Single cells can exhibit ultrafast movements too. Here Spirostomum , a large (5mm!!) ciliate contracts in the blink of an eye. It uses ill-understood supramolecular assemblies triggered by Ca2+ for hydrodynamic communication. FT:
The world record for fastest acceleration belongs to a single cells from jellyfish - nematocytes. If you've ever been stung by jellyfish on beach, you've experienced a 700ns ~50,410,000 m/s^2 (50 MILLION!) event. The bio-fluid-mechanics remain puzzling. cell.com/current-biolog…
Plants can move fast too. Venus flytrap uses mechanical trigger hairs to increase cytosolic Ca2+ (to count) and a snap-buckling instability to release stored energy to capture prey. nature.com/articles/s4147…nature.com/articles/natur…
Other plants and fungi use explosive movements to disperse spores and seeds. These involve complex biomechanics, fluid dynamics and extraordinary energy storage/release mechanisms. Many open puzzles and discoveries to be made... journals.plos.org/plosone/articl…science.sciencemag.org/content/308/57…
Tiny insects like sharpshooters can also exploit ultrafast movements to disperse bodily fluids (pee).

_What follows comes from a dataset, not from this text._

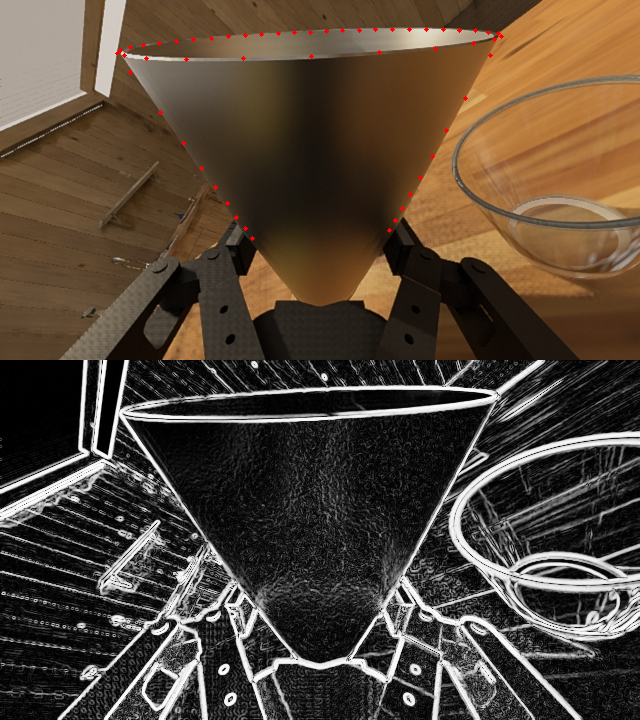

Their butt-flickers are tightly-tuned biological catapults. How they sense droplet size and why they do this is unknown.
Ultrafast extreme biomechanics is an emerging and exciting field at the nexus of bio/engg/robotics/physics. Shift from power amplification (limits of muscles) to now latch-mediated spring actuated framework (LaMSA). science.sciencemag.org/content/360/63…doi.org/10.1242/jeb.19…
Signing off here, your #DBIOTweetorial host, Saad Bhamla @BhamlaLab. Please join in thanking the fantastic #EngageDBIO team for making these tweetorials possible!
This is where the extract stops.